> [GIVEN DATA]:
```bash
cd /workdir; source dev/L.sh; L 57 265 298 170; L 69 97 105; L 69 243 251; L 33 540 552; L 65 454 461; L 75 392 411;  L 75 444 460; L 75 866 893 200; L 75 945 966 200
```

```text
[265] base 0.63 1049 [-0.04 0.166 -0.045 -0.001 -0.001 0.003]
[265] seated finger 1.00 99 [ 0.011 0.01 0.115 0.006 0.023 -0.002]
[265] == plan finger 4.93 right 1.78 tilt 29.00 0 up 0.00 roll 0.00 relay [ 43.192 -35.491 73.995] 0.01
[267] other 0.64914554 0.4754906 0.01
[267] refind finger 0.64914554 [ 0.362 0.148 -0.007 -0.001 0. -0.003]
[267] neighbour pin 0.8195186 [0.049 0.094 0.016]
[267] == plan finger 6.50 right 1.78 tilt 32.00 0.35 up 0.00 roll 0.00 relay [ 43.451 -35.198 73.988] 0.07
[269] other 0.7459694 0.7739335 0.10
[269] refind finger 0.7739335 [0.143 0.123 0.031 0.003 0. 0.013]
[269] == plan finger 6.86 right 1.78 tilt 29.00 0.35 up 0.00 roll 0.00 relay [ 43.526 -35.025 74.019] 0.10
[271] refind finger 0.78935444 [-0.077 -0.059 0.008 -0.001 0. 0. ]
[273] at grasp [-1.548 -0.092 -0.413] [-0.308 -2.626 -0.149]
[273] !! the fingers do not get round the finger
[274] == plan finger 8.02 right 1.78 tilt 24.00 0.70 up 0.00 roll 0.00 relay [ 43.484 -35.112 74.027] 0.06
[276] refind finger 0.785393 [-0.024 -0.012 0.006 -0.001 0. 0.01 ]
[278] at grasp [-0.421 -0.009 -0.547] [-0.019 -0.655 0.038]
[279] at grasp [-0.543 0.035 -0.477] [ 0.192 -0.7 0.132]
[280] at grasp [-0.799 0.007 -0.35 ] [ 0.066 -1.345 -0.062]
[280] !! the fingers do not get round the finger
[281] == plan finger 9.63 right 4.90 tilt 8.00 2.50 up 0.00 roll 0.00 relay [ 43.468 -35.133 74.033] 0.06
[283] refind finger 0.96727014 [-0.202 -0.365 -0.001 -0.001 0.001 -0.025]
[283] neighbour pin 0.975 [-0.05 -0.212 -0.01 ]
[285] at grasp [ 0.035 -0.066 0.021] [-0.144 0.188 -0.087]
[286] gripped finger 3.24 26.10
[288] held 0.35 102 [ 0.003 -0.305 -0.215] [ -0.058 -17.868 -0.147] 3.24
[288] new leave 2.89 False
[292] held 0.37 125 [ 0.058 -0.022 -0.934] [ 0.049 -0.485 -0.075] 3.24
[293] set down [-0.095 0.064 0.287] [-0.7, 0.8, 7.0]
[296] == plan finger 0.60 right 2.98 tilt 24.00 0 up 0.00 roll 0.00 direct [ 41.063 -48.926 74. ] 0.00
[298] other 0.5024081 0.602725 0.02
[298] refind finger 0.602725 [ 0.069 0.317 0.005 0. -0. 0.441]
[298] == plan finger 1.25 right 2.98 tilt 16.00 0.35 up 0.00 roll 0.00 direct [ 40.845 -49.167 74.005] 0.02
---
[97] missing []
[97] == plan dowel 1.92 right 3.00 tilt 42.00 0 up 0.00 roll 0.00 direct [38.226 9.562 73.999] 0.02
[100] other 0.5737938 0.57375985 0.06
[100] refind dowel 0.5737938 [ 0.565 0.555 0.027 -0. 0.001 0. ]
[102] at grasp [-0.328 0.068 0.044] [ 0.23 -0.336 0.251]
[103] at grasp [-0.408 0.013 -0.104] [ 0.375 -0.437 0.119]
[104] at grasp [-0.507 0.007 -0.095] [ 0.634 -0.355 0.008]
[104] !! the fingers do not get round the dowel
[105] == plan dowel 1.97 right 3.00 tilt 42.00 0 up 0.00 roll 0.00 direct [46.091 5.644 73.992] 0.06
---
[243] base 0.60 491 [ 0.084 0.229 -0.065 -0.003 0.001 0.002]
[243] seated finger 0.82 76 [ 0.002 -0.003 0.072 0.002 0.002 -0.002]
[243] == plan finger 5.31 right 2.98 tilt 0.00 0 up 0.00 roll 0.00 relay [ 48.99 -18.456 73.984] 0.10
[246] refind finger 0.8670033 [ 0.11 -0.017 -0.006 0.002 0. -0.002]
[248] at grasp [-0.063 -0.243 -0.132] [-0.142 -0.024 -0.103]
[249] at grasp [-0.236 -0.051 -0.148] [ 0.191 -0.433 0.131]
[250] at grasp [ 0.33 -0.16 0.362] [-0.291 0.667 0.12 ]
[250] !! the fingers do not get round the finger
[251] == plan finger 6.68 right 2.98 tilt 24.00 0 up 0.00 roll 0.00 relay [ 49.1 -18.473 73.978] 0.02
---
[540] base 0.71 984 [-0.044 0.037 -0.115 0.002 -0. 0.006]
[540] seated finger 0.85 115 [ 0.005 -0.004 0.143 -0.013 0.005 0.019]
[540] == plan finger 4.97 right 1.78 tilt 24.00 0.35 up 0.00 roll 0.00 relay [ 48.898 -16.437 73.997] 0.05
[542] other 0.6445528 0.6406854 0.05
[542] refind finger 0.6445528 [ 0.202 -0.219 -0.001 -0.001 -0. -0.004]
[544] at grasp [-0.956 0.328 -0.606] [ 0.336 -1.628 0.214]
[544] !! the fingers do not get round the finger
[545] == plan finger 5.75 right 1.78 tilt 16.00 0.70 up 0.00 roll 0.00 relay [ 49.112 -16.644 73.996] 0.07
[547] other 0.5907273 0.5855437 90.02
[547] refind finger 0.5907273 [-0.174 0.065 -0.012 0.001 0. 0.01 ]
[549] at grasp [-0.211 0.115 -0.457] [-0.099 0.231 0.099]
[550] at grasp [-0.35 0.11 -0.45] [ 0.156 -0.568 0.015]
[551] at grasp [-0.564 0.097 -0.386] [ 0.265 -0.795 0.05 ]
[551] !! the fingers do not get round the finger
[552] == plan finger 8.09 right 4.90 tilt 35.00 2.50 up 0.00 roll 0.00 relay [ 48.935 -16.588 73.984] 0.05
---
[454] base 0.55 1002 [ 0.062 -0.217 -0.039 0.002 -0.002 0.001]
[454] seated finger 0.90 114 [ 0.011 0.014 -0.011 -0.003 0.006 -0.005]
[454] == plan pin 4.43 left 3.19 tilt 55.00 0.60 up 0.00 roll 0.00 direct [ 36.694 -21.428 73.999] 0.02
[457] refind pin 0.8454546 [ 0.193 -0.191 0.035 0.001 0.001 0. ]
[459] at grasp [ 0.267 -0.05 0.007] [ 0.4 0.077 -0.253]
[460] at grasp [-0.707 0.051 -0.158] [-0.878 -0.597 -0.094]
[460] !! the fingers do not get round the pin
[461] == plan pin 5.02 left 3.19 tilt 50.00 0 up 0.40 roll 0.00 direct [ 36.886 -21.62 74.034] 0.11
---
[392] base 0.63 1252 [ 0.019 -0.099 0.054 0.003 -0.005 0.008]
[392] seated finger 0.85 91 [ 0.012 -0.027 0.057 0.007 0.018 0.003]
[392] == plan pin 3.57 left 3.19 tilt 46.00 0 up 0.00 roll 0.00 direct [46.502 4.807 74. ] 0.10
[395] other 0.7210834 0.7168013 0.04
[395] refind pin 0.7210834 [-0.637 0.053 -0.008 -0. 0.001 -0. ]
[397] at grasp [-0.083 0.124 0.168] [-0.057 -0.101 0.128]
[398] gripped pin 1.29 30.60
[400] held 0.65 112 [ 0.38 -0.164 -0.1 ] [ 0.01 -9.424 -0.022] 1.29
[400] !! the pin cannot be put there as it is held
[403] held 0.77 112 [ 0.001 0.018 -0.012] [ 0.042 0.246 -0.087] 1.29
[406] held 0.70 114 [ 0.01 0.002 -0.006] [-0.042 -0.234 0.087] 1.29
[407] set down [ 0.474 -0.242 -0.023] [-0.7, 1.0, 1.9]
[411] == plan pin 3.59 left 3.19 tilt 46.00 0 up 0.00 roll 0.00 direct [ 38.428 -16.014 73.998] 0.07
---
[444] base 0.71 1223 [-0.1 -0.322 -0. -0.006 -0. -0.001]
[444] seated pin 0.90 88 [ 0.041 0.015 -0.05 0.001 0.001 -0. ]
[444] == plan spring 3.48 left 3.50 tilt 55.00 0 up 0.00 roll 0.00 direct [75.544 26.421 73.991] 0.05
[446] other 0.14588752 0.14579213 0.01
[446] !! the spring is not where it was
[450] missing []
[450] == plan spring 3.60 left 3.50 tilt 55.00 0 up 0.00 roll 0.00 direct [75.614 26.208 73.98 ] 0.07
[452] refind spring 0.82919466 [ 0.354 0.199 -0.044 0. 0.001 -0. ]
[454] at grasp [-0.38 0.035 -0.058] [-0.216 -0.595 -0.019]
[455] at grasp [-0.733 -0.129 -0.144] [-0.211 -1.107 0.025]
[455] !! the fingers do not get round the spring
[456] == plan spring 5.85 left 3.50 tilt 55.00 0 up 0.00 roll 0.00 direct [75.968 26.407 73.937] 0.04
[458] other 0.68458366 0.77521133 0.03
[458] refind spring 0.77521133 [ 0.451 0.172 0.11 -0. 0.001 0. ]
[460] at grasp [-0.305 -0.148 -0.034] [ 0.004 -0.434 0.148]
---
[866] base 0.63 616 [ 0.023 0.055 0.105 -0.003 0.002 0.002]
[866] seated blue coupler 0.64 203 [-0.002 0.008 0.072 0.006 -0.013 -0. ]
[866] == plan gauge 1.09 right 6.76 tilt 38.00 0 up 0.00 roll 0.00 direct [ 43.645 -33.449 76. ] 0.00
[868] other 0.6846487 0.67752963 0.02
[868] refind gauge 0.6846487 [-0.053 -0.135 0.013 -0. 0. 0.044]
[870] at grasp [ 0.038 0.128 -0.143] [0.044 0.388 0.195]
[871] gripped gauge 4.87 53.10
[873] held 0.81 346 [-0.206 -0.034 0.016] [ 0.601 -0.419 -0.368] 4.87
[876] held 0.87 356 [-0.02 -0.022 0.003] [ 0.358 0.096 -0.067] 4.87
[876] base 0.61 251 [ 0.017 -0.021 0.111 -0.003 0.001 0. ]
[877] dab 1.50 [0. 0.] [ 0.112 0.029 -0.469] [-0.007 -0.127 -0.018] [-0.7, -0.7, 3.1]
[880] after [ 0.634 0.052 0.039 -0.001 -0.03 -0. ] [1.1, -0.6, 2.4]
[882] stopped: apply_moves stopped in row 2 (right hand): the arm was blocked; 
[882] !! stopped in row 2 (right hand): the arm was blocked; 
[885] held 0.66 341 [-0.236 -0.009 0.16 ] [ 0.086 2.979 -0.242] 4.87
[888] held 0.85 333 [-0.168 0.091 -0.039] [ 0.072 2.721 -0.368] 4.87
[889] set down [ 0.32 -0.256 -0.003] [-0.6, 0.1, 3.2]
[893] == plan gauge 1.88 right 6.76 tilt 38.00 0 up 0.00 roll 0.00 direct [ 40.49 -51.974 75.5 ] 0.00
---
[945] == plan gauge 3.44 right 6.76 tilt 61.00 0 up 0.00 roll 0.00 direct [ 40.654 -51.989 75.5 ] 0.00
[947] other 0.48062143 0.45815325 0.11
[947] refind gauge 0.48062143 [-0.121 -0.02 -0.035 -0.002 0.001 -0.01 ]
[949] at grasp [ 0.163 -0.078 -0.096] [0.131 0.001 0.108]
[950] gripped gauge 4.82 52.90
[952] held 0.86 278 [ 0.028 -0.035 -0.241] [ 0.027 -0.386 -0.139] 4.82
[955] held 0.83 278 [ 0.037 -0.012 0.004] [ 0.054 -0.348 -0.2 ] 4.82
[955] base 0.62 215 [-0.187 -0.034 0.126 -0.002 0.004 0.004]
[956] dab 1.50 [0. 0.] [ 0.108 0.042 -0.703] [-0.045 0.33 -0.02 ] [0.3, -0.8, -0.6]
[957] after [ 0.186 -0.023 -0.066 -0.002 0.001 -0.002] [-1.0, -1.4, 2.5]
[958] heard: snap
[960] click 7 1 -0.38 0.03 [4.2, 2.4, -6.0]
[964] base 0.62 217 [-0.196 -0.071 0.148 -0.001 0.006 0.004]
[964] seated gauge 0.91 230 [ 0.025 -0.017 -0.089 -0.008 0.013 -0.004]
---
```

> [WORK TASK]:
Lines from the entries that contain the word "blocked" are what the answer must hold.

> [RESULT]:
[882] stopped: apply_moves stopped in row 2 (right hand): the arm was blocked; 
[882] !! stopped in row 2 (right hand): the arm was blocked; 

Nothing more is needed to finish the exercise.